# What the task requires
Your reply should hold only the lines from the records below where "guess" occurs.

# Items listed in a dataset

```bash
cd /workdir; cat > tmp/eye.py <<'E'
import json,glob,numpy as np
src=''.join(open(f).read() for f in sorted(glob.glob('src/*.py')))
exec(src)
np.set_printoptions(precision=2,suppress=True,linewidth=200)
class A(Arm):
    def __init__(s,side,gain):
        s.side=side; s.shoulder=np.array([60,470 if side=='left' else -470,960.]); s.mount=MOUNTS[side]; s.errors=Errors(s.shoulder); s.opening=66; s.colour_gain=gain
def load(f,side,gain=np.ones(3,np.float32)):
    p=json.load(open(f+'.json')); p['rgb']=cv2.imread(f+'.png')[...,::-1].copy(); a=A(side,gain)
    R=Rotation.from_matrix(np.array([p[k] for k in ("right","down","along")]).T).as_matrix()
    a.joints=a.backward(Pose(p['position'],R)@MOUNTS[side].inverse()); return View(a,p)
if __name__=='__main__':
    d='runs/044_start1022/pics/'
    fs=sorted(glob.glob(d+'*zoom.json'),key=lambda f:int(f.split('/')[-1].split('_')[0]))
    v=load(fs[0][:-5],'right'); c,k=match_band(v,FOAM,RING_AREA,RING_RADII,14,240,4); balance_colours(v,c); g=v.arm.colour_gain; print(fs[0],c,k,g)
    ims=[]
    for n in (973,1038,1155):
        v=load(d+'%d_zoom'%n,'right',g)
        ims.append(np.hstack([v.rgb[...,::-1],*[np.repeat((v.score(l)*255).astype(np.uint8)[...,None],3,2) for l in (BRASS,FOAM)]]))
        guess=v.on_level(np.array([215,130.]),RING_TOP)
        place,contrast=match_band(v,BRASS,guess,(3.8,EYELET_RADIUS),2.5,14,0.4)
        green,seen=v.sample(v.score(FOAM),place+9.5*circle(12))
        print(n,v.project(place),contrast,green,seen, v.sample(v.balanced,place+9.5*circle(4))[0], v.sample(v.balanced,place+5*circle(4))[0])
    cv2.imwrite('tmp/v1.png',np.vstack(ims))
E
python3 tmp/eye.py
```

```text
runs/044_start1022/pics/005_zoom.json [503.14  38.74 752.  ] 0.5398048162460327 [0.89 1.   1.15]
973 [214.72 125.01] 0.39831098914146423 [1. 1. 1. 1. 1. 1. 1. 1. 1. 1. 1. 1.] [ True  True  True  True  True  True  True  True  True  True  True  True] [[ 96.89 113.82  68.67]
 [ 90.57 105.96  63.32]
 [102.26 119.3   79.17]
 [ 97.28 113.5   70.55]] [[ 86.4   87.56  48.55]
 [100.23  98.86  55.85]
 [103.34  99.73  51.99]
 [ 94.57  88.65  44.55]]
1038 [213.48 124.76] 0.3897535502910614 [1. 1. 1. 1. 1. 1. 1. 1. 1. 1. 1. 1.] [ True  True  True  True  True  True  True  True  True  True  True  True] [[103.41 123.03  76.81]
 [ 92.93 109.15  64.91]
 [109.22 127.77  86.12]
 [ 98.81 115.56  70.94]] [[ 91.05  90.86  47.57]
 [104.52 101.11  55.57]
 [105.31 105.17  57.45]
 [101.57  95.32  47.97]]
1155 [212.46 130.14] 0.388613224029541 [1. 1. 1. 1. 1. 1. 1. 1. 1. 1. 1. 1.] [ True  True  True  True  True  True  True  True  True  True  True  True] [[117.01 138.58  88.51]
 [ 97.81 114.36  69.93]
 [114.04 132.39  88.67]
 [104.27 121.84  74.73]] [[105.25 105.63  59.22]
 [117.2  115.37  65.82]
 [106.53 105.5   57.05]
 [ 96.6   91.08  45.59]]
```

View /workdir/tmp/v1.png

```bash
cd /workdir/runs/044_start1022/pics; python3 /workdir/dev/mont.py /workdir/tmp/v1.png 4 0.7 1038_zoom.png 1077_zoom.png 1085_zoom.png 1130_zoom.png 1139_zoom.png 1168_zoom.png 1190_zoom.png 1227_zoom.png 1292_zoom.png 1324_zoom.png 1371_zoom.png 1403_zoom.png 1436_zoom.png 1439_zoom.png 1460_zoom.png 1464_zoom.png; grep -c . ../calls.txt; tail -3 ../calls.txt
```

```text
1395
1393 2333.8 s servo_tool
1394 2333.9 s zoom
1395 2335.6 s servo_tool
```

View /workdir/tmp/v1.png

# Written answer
        guess=v.on_level(np.array([215,130.]),RING_TOP)
        place,contrast=match_band(v,BRASS,guess,(3.8,EYELET_RADIUS),2.5,14,0.4)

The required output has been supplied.